Refuser de baisser la tête

Grandir à Jérusalem au milieu de cette injustice extrême m’a contraint à protester, à trouver un moyen de résister. Dans mon enfance, j’ai été le témoin de démolitions de maisons et d’arrestations, et j’ai vu quotidiennement le harcèlement de familles par les soldats israéliens au checkpoint israélien voisin. Même très jeune, j’ai su que je ne pourrais pas rester assis à ne rien faire et je me suis jeté dans le militantisme politique. A seize ans, j’ai été atteint à la jambe par une balle et arrêté pour cinq mois simplement parce que je distribuais des flyers et que j’étais membre d’un syndicat étudiant. J’ai été à nouveau arrêté en 2004 et emprisonné pendant cinq mois sous « détention administrative », vieille loi britannique qui permet une arrestation prolongée sans procès.

J’ai été à nouveau arrêté en 2005, accusé de tenter d’assassiner un politicien israélien d’extrême droite, chose que la police israélienne n’a pas pu établir ; ni armes, ni projet, ni preuve physique n’ont jamais été présentés, seulement le témoignage d’autres personnes, obtenu sous la torture par la police israélienne. Sachant que je serais vraisemblablement condamné quel que soit le bien-fondé de l’affaire, j’ai négocié un accord pour sept ans. A cette époque, on m’a proposé l’alternative d’un exil de quinze ans en France ; mais connaissant l’intention d’Israël de me déporter, j’ai refusé.

Tout ce que le régime d’apartheid d’Israël a fait l’a été dans le but de me réduire au silence et de m’encourager à baisser les bras et à quitter le pays, ce qu’ils font avec tout Palestinien qui refuse de baisser la tête et de se soumettre à un nettoyage ethnique. Les autorités israéliennes créent un plan de harcèlement sur mesure pour chaque personne ayant une activité politique, les arrêtant et les harcelant et, si cela ne marche pas, les privant de leur carte d’identité ou de leur assurance maladie et ciblant leur famille et leurs entreprises. Ils ciblent ceux qui s’expriment afin d’affaiblir notre résistance collective et nous expulser plus facilement.

Ma propre histoire démontre que le régime israélien est absolument sans pitié, qu’il agit avec une cruauté délibérée qui ne connaît aucune limite. La séparation forcée de notre famille est faite dans l’intention de nous infliger des souffrances, de refuser un père à mes enfants et les expériences et les joies de grandir dans leur patrie avec l’amour de ma grande famille. Les échanges avec mes enfants se limitent à des moments volés lors d’un appel vidéo, des tentatives pour forger et maintenir une connexion malgré la distance.

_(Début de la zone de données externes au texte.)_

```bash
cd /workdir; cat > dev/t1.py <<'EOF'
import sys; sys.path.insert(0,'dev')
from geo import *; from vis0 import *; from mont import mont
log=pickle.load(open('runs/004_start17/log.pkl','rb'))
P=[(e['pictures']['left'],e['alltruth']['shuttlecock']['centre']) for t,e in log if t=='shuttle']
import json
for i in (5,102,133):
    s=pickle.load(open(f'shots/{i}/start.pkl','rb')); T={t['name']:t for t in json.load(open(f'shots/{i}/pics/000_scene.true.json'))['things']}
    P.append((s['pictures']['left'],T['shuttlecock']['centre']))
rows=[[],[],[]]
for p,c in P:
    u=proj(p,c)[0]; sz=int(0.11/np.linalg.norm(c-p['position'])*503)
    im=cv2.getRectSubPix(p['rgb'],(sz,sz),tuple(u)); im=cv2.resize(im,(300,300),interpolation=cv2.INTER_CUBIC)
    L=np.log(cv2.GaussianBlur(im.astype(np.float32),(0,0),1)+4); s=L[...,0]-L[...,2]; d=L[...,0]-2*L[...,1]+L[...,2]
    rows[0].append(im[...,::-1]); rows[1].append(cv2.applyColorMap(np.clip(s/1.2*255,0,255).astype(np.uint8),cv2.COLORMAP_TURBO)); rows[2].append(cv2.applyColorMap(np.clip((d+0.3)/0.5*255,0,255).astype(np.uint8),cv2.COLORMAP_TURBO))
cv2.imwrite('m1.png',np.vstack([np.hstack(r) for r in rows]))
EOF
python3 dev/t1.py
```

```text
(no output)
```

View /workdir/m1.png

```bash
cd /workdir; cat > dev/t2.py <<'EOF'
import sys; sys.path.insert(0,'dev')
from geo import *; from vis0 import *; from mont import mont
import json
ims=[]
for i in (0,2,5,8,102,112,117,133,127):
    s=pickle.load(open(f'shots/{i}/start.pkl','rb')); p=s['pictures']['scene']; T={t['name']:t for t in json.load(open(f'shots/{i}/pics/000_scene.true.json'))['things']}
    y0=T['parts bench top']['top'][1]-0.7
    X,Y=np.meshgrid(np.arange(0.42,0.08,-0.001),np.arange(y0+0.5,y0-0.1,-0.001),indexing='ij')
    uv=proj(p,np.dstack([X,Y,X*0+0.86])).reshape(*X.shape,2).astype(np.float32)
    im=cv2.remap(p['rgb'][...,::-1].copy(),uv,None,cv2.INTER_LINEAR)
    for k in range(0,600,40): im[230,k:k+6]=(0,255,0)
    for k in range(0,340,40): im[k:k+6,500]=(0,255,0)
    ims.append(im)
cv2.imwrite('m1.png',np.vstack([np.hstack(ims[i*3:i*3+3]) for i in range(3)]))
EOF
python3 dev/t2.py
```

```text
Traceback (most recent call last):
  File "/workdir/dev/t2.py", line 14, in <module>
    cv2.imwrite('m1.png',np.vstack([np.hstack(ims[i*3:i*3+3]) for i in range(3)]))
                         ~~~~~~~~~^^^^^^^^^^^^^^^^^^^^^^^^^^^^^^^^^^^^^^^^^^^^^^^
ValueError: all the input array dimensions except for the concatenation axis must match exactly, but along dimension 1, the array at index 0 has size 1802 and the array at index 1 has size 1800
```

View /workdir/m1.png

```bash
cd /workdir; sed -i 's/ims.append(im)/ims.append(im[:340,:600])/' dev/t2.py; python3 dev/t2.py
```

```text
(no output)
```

Ce n’est pas ce que je veux pour mes enfants. Mais il vaut mieux qu’ils sachent que je me suis battu pour la justice plutôt que de passivement accepter un nettoyage ethnique, mieux que je fasse tout ce que je peux pour rester debout sur notre terre plutôt que consentir au harcèlement d’Israël. Je continue mon combat parce que je veux que tous les Palestiniens vivent dans la liberté et la dignité, et je sais qu’on n’y arrivera pas sans combat, sans le sacrifice de ceux qui veulent prendre position.

L’année dernière, les Palestiniens se sont levés par milliers pour défendre Jérusalem, déclenchant un soulèvement qui s’est répandu dans toutes les communautés palestiniennes par rejet de la colonisation israélienne. Une nouvelle génération a répété son engagement à faire progresser la lutte pour la justice, pour la libération et pour les droits des réfugiés palestiniens qui vivent en exil depuis des décennies. Comme notre peuple n’a pas cédé, je ne le peux pas non plus, ni les millions de ceux qui à travers le monde soutiennent la Palestine et dont l’engagement pour notre cause est plus important maintenant que jamais auparavant.